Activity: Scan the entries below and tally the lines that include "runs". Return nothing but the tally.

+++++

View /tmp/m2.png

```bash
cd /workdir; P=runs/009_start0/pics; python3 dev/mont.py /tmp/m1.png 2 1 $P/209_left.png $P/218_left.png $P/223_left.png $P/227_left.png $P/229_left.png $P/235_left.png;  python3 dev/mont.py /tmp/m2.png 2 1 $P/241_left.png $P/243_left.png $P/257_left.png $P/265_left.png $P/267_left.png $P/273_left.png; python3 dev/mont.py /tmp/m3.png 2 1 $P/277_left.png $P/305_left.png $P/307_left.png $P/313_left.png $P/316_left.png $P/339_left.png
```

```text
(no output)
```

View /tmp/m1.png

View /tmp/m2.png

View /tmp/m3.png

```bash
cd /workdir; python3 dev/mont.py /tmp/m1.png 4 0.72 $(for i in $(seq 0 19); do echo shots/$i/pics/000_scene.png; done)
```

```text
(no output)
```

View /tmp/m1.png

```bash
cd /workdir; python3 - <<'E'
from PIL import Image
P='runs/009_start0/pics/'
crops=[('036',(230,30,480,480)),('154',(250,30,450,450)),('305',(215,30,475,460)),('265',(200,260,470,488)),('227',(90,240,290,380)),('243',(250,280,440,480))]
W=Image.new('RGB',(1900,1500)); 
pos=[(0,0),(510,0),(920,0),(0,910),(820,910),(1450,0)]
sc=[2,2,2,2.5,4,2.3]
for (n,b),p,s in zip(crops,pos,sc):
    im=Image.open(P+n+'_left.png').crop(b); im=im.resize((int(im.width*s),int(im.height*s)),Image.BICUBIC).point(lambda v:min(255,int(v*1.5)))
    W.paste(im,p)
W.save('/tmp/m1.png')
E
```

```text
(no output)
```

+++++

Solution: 2